There are some noteworthy things:

Choosing working values for “fact”

Reaonable values of “fact” depend on the type of reconstruction loss we choose. In general the “Binary Cross-Entropy Loss” (BCE) has steep walls around a minimum. BCE, therefore, creates much larger loss values than a “Mean Square Error” loss (MSE). Our class can handle both types of reconstruction loss. For BCE some trials show that values “3.0 <= fact <= 6.0" produce z-point distributions which are well confined around the origin of the latent space. If you lie to work with "MSE" for the reconstruction loss you must assign much lower values to fact - around fact = 0.01.

Batch normalization layers, but no drop-out layers

I use batch normalization layers in addition to the convolution layers. It helps a bit or a faster convergence, but produces GPU-time overhead during training. In my experience batch normalization is not an absolute necessity. But try out by yourself. Drop-out layers in addition to a reasonable KL-loss size appear to me as an unnecessary double means to enforce generalization.

Four convolutional layers

Four Convolution layers allow for a reasonable coverage of patterns on different length scales. Four layers make it also easy to use a constant stride of 2 and a “same” padding on all levels. We use a kernel size of 3 for all layers. The number of maps of the layers are defined as 32, 64, 128 and 256.
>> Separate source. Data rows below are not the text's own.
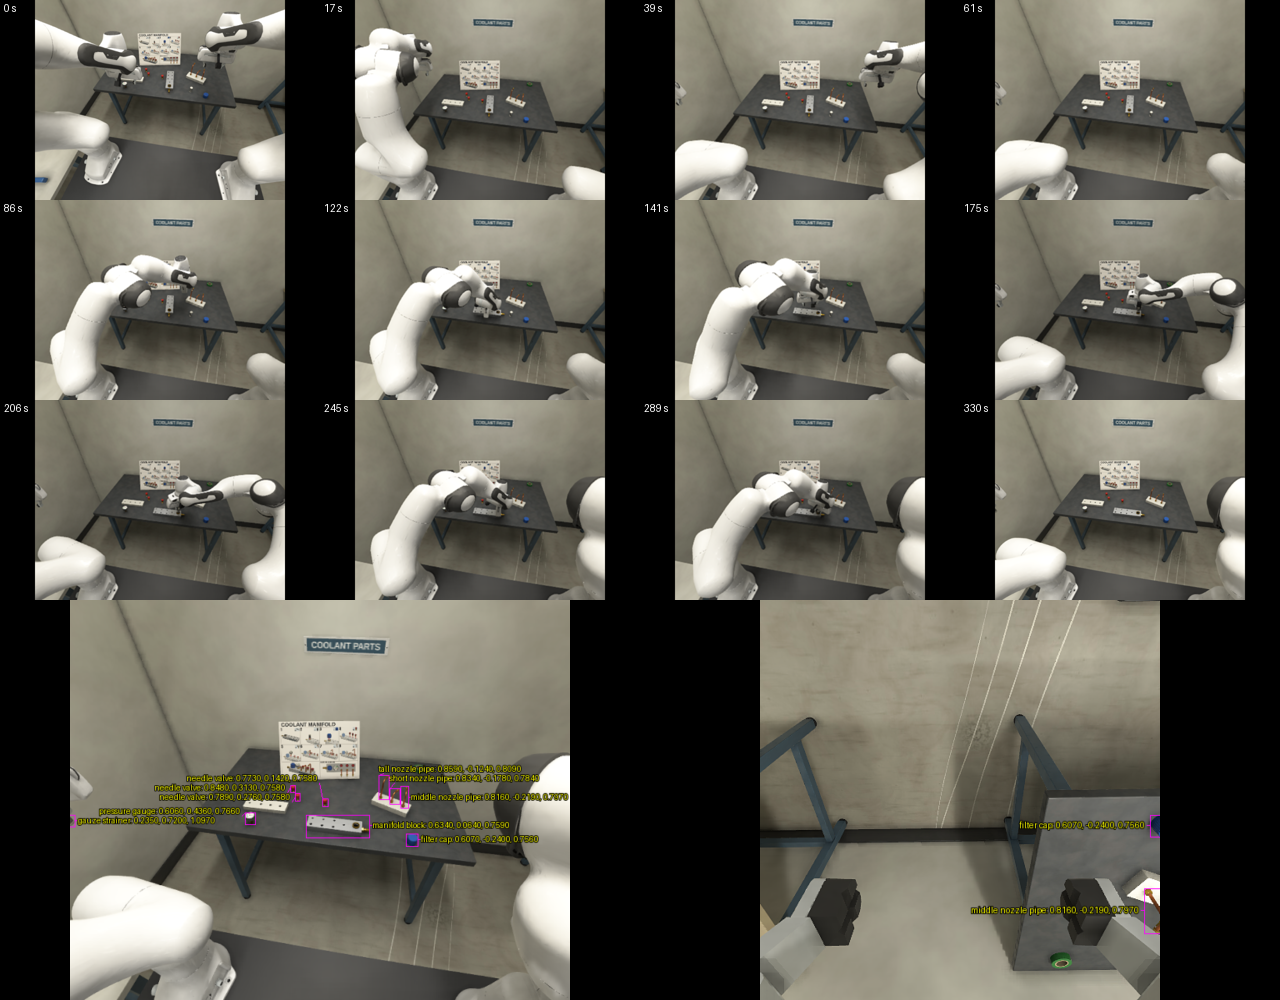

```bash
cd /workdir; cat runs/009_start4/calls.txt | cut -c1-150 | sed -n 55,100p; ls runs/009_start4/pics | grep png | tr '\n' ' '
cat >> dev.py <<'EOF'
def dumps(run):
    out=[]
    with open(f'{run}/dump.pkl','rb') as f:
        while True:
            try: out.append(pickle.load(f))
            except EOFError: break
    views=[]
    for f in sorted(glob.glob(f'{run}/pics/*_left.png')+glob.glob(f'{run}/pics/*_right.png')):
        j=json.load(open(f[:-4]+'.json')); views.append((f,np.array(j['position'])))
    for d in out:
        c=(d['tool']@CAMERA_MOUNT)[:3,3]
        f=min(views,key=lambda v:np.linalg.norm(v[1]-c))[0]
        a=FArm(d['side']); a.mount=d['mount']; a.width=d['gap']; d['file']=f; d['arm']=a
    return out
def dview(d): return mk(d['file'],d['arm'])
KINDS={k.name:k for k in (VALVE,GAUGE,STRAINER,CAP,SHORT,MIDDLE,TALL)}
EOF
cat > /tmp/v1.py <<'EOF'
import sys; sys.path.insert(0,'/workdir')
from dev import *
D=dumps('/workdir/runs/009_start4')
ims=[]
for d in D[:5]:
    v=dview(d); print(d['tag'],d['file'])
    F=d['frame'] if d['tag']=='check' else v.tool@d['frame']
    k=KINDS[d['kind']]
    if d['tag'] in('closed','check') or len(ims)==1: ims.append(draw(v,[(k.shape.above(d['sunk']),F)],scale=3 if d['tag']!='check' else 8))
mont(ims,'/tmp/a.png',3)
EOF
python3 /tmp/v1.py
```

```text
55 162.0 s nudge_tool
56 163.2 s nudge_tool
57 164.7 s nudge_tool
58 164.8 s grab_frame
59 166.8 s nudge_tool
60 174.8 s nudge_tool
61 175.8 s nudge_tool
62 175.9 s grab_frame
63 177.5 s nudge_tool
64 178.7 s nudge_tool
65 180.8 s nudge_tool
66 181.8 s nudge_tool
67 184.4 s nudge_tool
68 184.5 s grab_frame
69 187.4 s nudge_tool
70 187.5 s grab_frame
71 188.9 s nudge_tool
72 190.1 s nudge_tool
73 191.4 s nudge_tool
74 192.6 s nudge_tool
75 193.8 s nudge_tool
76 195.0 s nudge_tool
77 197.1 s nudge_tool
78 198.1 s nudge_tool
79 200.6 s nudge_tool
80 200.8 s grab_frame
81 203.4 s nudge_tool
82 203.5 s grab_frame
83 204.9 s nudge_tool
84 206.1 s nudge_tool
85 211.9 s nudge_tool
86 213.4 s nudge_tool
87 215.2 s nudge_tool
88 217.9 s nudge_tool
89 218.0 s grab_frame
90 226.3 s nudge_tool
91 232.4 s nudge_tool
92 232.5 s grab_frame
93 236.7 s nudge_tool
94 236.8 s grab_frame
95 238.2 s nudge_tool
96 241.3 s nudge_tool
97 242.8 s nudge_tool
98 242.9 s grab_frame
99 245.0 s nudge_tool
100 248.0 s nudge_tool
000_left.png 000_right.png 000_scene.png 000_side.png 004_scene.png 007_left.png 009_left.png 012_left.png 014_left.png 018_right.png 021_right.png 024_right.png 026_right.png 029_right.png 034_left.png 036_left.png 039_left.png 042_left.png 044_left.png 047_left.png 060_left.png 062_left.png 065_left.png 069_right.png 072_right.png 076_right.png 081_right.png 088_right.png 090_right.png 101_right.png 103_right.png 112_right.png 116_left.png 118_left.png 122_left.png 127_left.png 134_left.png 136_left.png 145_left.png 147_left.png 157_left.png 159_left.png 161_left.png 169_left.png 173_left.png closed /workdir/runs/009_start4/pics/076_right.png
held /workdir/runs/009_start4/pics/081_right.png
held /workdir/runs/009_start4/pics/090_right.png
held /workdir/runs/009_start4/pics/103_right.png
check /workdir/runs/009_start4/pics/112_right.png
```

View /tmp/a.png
All in all we use a standard approach to combine filters at different granularity levels. We also cover 3 color layers of a standard image, reflected in the input dimensions of the Encoder. The Decoder creates corresponding arrays with color information.

Building the Encoder and the Decoder models

We now call the classes methods to build the models for the Encoder and Decoder parts of the VAE.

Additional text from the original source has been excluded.